Golf rounds increase nationally in 2015 for first time since 2012
Mild fall and winter weather in much of the U.S. contributed to an increase in rounds played in 2015, the National Golf Foundation announced.
Total U.S. rounds were up 1.8 percent last year compared with 2014, the first increase since 2012, according to an NGF report. Milder weather in colder regions of the country played a big role in boosting the final annual numbers. Rounds played in October-December jumped by 12 percent from the previous year, lifting the final 2015 tally.
Many course operators also told the NGF that an improving economy helped boost rounds played.

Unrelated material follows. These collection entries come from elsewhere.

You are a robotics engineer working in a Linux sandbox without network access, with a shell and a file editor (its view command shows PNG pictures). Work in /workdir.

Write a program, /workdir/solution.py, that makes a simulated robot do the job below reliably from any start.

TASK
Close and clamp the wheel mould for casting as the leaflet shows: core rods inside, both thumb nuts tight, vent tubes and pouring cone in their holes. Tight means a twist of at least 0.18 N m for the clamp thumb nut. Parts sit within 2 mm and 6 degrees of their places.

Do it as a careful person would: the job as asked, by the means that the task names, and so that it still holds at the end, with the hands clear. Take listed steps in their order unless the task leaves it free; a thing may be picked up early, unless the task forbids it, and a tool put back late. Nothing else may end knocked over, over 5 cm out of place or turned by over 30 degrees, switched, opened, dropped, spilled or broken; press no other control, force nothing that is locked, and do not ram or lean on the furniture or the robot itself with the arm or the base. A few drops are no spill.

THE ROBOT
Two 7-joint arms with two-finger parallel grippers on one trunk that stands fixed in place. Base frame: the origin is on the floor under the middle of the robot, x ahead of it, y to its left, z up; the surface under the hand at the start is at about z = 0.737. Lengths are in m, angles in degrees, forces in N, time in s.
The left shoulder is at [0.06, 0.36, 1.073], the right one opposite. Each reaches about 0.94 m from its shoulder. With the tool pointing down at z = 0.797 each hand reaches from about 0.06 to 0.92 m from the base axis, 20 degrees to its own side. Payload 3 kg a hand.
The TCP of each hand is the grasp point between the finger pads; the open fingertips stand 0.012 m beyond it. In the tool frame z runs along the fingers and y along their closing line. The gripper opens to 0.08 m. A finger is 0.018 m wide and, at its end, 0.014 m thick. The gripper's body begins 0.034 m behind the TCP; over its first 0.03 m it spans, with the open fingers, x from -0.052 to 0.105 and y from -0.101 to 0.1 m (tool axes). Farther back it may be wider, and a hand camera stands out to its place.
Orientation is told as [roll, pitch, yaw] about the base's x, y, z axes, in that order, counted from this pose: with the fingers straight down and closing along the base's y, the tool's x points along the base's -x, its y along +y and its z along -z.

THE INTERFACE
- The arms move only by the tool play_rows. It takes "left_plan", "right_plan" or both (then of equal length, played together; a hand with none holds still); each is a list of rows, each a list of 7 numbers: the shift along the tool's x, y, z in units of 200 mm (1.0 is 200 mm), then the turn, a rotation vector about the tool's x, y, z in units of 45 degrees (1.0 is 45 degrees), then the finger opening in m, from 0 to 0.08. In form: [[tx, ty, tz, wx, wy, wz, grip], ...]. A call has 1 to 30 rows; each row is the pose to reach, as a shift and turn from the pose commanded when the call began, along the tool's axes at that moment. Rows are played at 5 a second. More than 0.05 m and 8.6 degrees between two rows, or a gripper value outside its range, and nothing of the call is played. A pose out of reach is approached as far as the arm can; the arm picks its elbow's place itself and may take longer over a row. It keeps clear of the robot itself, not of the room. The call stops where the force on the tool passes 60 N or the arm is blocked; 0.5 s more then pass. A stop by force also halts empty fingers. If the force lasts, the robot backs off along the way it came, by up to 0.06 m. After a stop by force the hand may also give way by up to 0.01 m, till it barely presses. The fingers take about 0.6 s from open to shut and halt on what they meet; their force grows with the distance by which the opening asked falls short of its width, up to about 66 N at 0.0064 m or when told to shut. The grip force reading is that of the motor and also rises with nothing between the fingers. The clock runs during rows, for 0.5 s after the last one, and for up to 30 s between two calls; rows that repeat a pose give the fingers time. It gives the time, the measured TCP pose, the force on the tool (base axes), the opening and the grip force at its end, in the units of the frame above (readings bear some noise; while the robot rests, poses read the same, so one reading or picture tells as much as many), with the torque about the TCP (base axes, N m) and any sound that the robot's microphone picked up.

We didn't have a golf course contract in the United States since probably 2006. We've got seven or eight this year. We've got a lot of work coming on this year. . . . I think golf's made a turnaround. I think the game is coming back.
Jack Nicklaus
Paid rounds were down about 1 percent on the Grand Strand, according to statistics compiled by marketing cooperative Myrtle Beach Golf Holiday, and the area did not benefit from October weather as other parts of the country did. Record rainfall and flooding hit the area early in the month.
NGF also believes committed golfers are playing more frequently, as research shows average rounds played per golfer have steadily increased since 2003, with the country’s approximate 25 million golfers averaging just shy of 20 rounds played last year.
NGF research also found course closures continued to outpace openings in 2015, with a net reduction of 148.5 courses, or a 1 percent contraction from 2014, leaving approximately 14,300 18-hole equivalent courses. There were 177 permanent closures and only 17 new courses opened in 2015, the NGF reported, but that was up from 11 openings in 2014.
Since 2006, the number of golf course closures has outpaced the number of openings each year, which is considered a market correction, though the total supply has diminished only about 5 percent, the NGF says.
There is an increased interest in new golf projects however, according to course designer Jack Nicklaus. He said last week that he has more than a half-dozen contracts to build new courses in the U.S., his first domestic contracts for new courses in about a decade. He and other architects have instead had design projects in Asia, the Caribbean, Latin America and elsewhere.
“We've got a lot of work coming on this year, and most all of it is new work, which is amazing to me,” Nicklaus said. “When the economy went south in the United States, [we had] the opportunity to go to China, go to Russia, go to the Middle East, go to New Zealand, Australia, South America, places that we normally wouldn't go.
“I think golf's made a turnaround. I think the game is coming back.”